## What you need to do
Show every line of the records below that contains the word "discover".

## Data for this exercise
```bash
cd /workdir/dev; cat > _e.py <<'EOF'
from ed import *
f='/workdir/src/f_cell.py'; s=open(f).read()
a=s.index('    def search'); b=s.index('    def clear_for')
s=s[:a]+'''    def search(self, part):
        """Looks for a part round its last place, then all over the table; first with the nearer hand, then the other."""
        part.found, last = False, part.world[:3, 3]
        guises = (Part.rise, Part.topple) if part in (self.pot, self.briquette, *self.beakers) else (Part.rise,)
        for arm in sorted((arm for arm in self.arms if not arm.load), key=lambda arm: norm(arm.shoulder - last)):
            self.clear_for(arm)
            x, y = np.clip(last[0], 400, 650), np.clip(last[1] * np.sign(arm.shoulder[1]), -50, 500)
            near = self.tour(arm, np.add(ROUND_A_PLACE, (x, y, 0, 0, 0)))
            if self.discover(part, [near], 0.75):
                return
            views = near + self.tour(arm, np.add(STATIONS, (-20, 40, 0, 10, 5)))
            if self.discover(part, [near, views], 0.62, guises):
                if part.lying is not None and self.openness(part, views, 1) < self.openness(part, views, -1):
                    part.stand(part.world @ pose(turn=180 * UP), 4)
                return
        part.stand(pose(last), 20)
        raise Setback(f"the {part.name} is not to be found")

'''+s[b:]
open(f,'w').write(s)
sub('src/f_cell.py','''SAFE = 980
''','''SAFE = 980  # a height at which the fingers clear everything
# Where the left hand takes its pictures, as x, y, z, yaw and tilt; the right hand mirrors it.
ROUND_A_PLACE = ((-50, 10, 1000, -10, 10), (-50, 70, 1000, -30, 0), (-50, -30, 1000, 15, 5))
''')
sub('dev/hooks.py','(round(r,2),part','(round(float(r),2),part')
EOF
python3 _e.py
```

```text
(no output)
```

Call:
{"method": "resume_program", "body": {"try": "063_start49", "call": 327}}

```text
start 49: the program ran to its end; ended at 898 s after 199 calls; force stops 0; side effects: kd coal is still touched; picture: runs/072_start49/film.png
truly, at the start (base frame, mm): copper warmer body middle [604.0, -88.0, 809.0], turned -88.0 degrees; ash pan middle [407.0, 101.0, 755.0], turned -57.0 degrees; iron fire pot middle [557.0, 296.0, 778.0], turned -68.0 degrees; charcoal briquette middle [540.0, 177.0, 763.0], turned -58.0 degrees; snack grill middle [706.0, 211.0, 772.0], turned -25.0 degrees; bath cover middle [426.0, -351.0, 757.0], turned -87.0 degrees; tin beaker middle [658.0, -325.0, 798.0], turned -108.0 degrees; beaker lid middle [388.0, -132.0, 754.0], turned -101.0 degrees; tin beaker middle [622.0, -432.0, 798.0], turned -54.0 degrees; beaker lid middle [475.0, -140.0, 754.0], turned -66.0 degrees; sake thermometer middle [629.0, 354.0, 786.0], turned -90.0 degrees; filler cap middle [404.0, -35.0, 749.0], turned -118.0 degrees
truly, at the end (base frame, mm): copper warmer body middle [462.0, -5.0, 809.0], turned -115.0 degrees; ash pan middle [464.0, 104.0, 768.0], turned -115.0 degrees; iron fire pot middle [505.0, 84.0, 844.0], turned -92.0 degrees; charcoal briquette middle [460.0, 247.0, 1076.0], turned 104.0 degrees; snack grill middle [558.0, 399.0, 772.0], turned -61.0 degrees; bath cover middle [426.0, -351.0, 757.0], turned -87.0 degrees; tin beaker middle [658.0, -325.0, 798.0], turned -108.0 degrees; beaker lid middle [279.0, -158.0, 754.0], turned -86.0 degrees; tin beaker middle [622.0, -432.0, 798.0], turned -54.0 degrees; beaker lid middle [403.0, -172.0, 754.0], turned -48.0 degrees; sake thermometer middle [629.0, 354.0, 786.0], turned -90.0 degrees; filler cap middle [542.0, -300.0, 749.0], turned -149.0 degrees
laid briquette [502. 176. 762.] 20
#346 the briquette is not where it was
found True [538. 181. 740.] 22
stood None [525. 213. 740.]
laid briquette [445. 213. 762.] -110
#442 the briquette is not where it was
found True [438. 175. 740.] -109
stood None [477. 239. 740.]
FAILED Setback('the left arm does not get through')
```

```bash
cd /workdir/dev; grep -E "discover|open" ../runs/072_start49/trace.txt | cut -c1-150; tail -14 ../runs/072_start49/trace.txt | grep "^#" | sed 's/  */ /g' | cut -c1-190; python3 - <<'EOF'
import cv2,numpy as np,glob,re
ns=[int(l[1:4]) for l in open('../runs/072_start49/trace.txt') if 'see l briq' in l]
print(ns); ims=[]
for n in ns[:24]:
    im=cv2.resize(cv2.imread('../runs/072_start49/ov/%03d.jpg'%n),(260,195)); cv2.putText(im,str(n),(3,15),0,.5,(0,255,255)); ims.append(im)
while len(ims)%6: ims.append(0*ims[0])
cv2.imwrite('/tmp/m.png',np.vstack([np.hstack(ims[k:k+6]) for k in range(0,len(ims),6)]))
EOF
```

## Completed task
            if self.discover(part, [near], 0.75):
            if self.discover(part, [near, views], 0.62, guises):
cd /workdir/dev; grep -E "discover|open" ../runs/072_start49/trace.txt | cut -c1-150; tail -14 ../runs/072_start49/trace.txt | grep "^#" | sed 's/  */ /g' | cut -c1-190; python3 - <<'EOF'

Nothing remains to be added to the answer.